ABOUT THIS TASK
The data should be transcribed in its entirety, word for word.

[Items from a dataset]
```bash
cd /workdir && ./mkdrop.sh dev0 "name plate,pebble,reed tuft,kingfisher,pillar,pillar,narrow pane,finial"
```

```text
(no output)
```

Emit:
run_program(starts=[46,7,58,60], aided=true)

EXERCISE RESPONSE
```bash
cd /workdir && ./mkdrop.sh dev0 "name plate,pebble,reed tuft,kingfisher,pillar,pillar,narrow pane,finial"
```

```text
(no output)
```

Emit:
run_program(starts=[46,7,58,60], aided=true)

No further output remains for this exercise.